КОГДА НАЧИНАЕТСЯ НОВЫЙ семестр, я чувствую, что не просто пропустила несколько вечеринок – я совершенно выпала из процесса, как будто за каникулы все выучили новый язык, который мне неизвестен. Либби вышагивает по коридору с важным и напыщенным видом. Сет всегда рядом, и я думаю: неужели и я когда-то так выглядела, ходила такой походкой, была такой же противной во времена своего господства в школе? Интересно, смогу ли я когда-нибудь вернуть себе трон? Но больше всего меня беспокоит другой вопрос: а что если это все не важно? Зачем я так старалась быть популярной? Сестру таким способом все равно не вернуть. Даже если бы я была идеальной версией себя, разве это что-нибудь изменило бы? Один человек никогда не сможет быть так же хорош, как двое.

Однажды утром в конце января в туалете я слышу, как кто-то хлюпает носом в соседней кабинке. Нет, не просто хлюпает – рыдает. Мое первое инстинктивное желание – высушить руки и убраться отсюда как можно скорее. Но на секунду я задерживаюсь, чтобы убедиться, что все нормально. Дверь в кабинку открывается, и я узнаю девушку. Она ходила со мной на занятия по истории искусства, а когда-то угостила меня диетической кока-колой. Пенни, ее зовут Пенни. Она все еще плачет, низко наклонив голову. Волосы спадают ей на лицо. Но вот девочка поднимает глаза.

– Привет, – говорю я. – Что с тобой? Все нормально?

– Нормально, – отвечает она сдавленным голосом.

– Правда?

– Да.

Пенни все еще отворачивается от меня. Я не знаю, что делать. Мне знакомо это чувство: когда ты не хочешь, чтобы кто-то узнал, как тебе больно. Я хочу как-нибудь помочь и начинаю рыться в сумочке в поисках увлажняющего крема, который использую, когда опухаю от недосыпания.

– Пенни?

Девочка оглядывается через плечо:

– Да?

Теперь я вижу, какие красные и опухшие у нее глаза.

– Возьми. – Я протягиваю ей крем. – Помажь под глазами. Поможет снять припухлость.

– Спасибо, – отзывается она.

Я улыбаюсь в ответ.

Перед тем как лечь спать, я рассказываю Мике, что сегодня произошло.

– Я подумала о том, что на моем месте сделала бы ты, – говорю я, слегка пожимая плечами и внезапно стесняясь этого неожиданного проявления альтруизма. Я хочу, чтобы она мной гордилась.

Мика качает головой и тихонько смеется:

– Рейко, все это, конечно, мило, но не настолько.

– Не настолько?

Я вжимаюсь в подушку. Мика залезает под одеяло и ложится рядом со мной.

– Ну то есть, разумеется, мило, но не стоит думать, что ты заслужила медаль или что-то такое.

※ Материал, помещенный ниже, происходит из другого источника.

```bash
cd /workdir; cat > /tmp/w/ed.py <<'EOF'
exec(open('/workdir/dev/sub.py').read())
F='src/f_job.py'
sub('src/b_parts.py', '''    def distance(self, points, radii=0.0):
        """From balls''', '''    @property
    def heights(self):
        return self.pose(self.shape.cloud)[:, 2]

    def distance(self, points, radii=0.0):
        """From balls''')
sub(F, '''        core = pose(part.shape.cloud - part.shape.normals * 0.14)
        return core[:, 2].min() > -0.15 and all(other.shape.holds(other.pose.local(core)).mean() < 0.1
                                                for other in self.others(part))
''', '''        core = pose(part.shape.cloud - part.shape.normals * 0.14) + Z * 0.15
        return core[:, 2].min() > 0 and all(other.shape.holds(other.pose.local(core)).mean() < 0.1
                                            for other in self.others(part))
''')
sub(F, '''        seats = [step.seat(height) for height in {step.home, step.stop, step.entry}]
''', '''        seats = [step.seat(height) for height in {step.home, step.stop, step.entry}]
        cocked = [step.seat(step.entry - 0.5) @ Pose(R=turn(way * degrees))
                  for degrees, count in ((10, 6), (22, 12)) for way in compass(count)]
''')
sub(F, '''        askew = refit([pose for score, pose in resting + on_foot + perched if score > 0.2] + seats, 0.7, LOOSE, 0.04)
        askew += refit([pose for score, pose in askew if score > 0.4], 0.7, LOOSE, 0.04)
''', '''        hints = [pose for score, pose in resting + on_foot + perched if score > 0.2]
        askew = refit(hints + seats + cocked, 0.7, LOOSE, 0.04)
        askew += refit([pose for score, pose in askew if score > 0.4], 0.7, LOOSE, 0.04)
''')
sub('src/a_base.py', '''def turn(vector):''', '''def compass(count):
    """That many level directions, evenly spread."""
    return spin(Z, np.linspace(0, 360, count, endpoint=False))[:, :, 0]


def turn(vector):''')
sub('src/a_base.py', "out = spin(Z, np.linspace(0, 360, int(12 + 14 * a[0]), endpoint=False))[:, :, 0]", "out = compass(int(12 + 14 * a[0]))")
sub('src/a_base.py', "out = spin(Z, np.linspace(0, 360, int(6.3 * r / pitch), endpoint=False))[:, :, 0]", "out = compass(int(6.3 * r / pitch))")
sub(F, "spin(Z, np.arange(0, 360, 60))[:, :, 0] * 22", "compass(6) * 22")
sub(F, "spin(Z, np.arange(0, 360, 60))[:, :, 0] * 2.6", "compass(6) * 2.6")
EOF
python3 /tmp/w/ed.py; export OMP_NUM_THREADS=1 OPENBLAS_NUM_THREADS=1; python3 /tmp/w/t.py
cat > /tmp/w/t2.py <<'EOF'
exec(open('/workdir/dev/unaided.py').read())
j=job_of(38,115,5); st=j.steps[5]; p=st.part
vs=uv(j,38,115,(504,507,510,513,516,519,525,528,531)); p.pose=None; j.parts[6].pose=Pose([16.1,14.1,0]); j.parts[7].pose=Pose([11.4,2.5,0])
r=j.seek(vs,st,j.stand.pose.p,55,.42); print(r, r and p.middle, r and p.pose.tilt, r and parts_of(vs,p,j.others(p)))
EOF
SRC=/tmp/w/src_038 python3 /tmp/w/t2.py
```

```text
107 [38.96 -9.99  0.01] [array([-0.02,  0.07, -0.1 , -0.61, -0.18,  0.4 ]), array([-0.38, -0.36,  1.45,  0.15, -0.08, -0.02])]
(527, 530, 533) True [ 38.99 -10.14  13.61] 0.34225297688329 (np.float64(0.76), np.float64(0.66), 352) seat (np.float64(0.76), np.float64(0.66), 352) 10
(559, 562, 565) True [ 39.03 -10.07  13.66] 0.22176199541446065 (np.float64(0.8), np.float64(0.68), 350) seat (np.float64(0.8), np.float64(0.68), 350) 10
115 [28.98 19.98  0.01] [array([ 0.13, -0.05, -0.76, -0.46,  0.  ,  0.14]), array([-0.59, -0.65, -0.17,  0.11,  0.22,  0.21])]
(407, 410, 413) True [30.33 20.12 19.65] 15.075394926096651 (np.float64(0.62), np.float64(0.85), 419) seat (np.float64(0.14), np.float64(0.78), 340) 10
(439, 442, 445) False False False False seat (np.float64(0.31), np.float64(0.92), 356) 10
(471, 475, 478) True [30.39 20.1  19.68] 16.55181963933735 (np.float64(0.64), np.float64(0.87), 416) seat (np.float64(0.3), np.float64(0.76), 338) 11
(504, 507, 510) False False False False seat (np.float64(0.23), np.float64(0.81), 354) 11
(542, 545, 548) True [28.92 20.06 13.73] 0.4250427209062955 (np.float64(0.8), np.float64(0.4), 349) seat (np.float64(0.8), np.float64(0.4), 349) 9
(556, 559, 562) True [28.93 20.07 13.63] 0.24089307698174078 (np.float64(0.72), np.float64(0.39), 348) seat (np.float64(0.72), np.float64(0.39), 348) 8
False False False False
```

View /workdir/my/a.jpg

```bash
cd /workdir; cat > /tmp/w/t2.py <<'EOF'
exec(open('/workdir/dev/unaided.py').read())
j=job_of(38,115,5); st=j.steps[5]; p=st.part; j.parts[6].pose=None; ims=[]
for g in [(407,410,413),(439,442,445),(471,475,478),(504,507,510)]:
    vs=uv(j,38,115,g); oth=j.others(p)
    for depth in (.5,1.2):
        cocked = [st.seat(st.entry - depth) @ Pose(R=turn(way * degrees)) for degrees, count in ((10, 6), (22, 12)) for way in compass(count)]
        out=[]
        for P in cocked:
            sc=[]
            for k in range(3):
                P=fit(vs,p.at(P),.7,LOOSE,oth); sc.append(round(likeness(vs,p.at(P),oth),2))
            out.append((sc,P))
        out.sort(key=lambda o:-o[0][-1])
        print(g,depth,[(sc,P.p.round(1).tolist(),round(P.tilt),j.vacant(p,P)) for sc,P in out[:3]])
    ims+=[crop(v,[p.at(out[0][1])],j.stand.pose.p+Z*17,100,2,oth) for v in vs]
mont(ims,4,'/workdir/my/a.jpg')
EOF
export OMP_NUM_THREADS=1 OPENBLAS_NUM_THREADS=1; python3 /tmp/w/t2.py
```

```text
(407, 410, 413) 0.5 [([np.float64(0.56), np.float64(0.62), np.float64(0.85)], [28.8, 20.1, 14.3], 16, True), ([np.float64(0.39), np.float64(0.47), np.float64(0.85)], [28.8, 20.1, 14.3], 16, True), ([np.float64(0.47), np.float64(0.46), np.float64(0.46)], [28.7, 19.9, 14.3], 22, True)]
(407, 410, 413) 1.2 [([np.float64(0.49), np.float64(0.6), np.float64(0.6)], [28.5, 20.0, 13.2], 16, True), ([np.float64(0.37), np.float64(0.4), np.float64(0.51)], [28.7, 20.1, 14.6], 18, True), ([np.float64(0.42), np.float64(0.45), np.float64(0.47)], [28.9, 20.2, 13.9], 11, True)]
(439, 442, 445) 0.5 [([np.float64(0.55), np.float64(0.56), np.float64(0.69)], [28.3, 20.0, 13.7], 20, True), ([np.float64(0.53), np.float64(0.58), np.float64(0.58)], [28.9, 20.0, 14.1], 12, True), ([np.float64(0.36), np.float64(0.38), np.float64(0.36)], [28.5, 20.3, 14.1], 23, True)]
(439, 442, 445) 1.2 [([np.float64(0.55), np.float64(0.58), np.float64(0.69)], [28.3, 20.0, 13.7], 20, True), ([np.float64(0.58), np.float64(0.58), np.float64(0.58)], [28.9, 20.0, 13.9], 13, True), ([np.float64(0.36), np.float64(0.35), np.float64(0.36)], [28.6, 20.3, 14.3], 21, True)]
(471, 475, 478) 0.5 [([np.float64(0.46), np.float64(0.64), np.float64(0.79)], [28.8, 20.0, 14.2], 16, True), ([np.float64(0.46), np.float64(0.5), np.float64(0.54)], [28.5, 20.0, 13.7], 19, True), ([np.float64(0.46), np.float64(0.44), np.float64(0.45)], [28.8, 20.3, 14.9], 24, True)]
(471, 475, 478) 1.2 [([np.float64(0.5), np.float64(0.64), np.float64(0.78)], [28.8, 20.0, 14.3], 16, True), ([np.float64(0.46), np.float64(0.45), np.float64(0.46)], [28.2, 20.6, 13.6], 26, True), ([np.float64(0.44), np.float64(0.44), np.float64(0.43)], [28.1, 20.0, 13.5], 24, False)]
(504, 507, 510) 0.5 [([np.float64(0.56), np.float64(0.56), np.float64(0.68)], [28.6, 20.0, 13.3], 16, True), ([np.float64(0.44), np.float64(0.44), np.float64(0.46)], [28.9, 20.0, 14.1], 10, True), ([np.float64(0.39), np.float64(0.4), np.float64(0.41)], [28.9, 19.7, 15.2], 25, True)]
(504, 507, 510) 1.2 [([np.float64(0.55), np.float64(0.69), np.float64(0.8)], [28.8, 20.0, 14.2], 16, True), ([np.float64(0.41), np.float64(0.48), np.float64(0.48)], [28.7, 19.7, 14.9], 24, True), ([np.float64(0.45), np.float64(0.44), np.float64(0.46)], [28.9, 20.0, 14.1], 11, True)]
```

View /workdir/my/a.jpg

Внутри я сжимаюсь в комок. Она права. Я хочу получить сверкающую золотую звезду за то, какой я хороший человек. Хочу похвалу и награду.

– Я могла бы просто уйти.

По тону кажется, что я сильнее защищаюсь, чем планировала. Мика смеется и толкает меня в плечо:

– Ох, Рейко.

Впервые за очень долгое время я снова чувствую себя старшей сестрой. Как будто все так, как и должно было быть.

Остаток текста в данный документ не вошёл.